Patterns of Disorder

INTRODUCTION

The President asked the Commission to answer several specific questions about the nature of riots:

The kinds of communities in which they occurred;

■ The characteristics-including age, education, and job history of those who rioted and those who did not;

■ The ways in which groups of lawful citizens can be encouraged to help cool the situation;

■ The relative impact of various depressed conditions in the ghetto which stimulated people to riot;

The impact of Federal and other programs on those conditions;

The effect on rioting of police-community relationships; ■ The parts of the community which suffered the most as a result of the disorders.

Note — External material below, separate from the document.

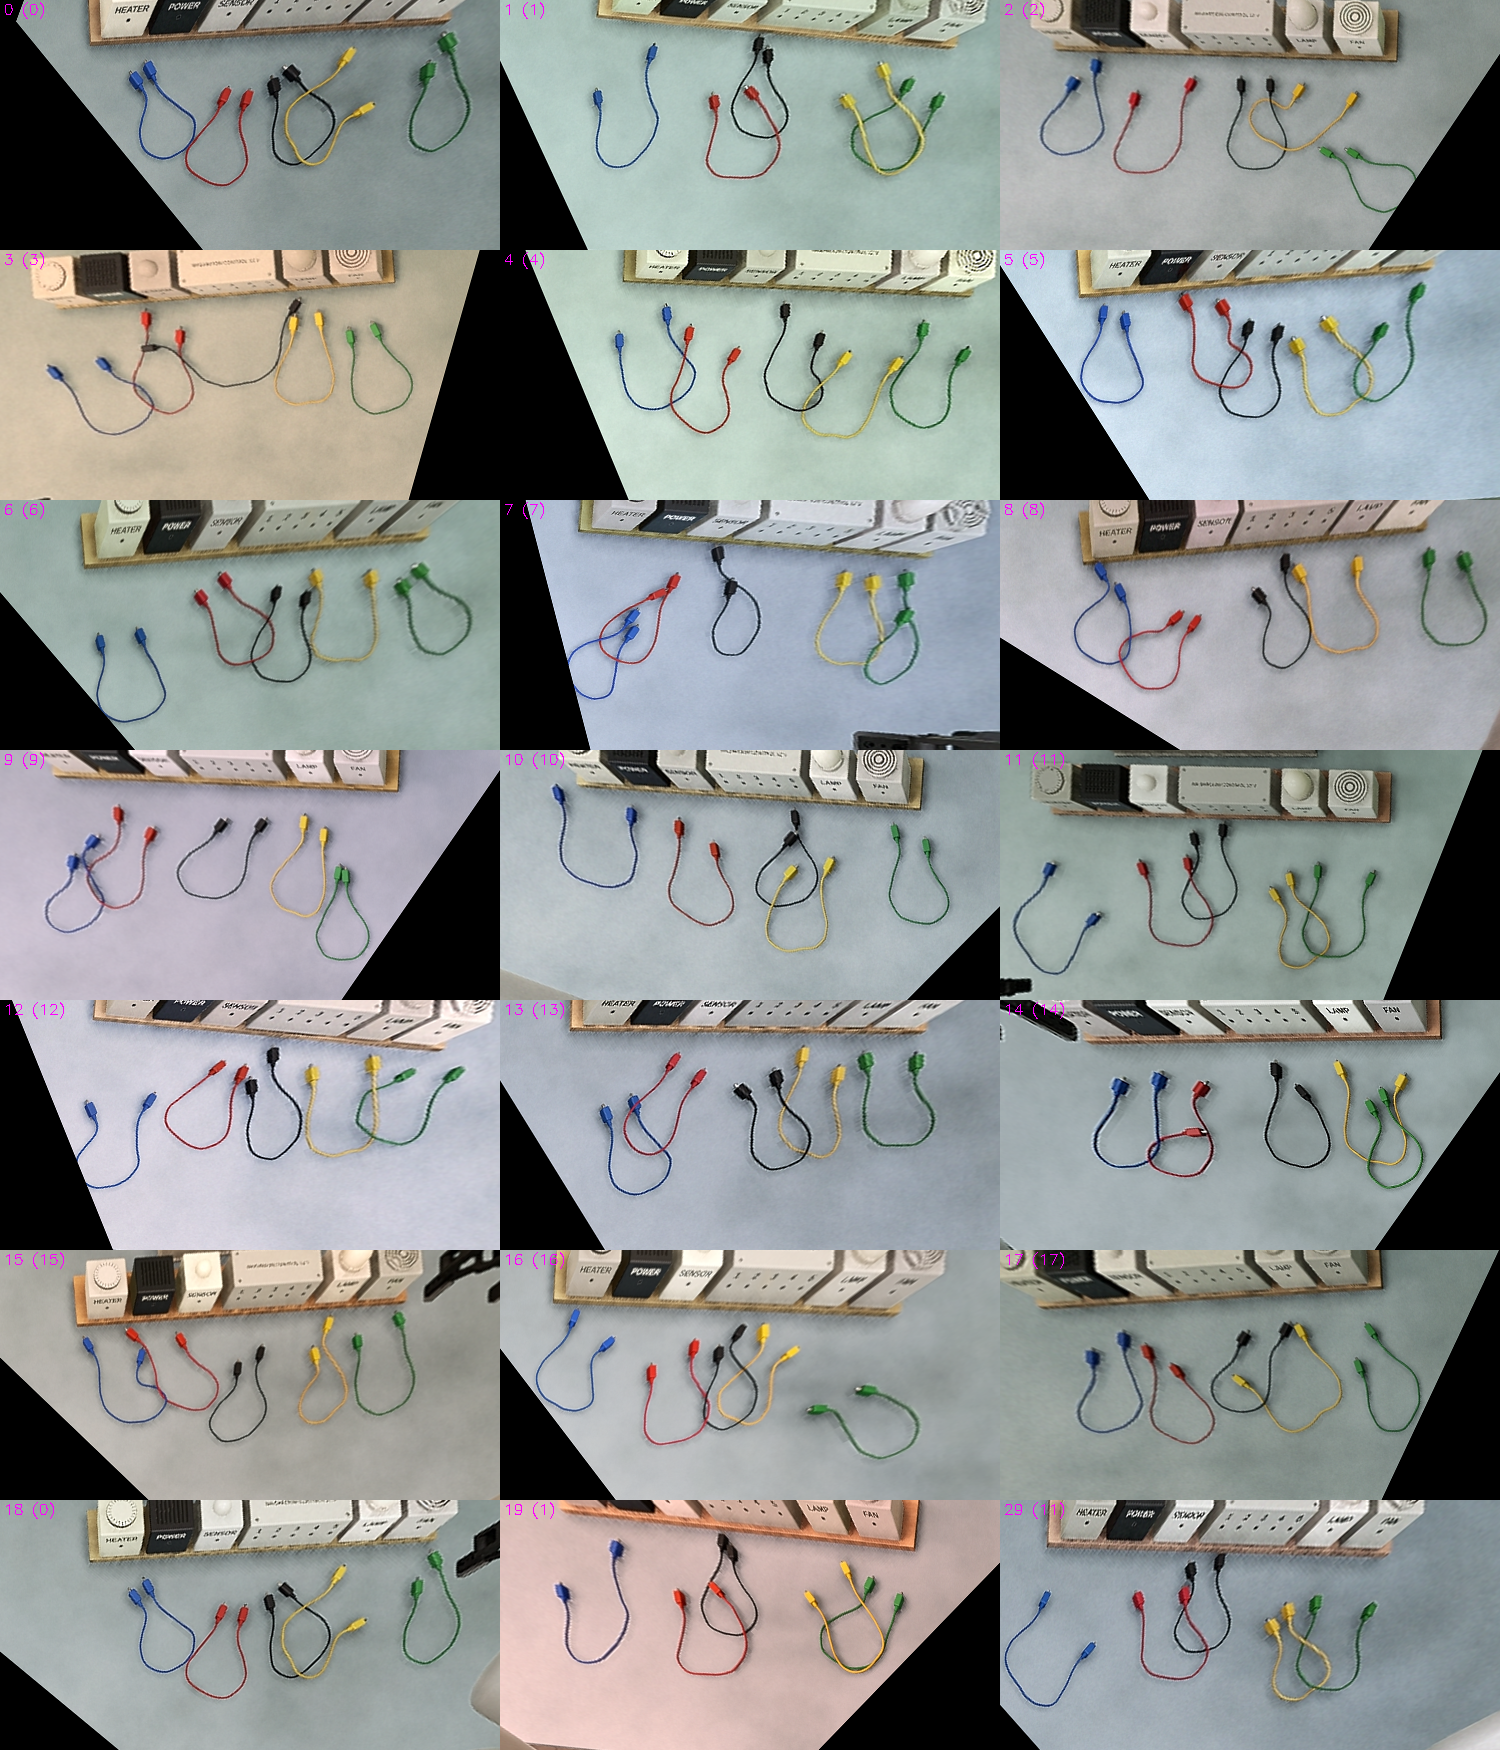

The Profiles in the foregoing chapter portray the nature and extent of 10 of the disorders which took place during the summer of 1967. This chapter seeks in these events, and in the others which we surveyed, a set of common elements to aid in understanding what happened and in answering the President's questions.

This chapter also considers certain popular conceptions about riots. Disorders are often discussed as if there were a single type. The "typical" riot of recent years is sometimes seen as a massive uprising against white people, involving widespread burning, looting, and sniping, either by all ghetto Negroes or by an uneducated, Southern-born Negro underclass of habitual criminals or "riffraff". An agitator at a protest demonstration, the coverage of events by the

news media, or an isolated "triggering" or "precipitating" incident, is often identified as the primary spark of violence. A uniform set of stages is sometimes posited, with a succession of confrontations and withdrawals by two cohesive groups, the police on one side and a riotous mob on the other. Often it is assumed that there was no effort within the Negro community to reduce the violence. Sometimes the only remedy prescribed is application of the largest possible police or control force, as early as possible.

What we have found does not validate these conceptions. We have been unable to identify constant patterns in all aspects of civil disorders. We have found that they are unusual, irregular, complex, and, in the present state of knowledge, unpredictable social processes. Like many human events, they do not unfold in orderly sequences.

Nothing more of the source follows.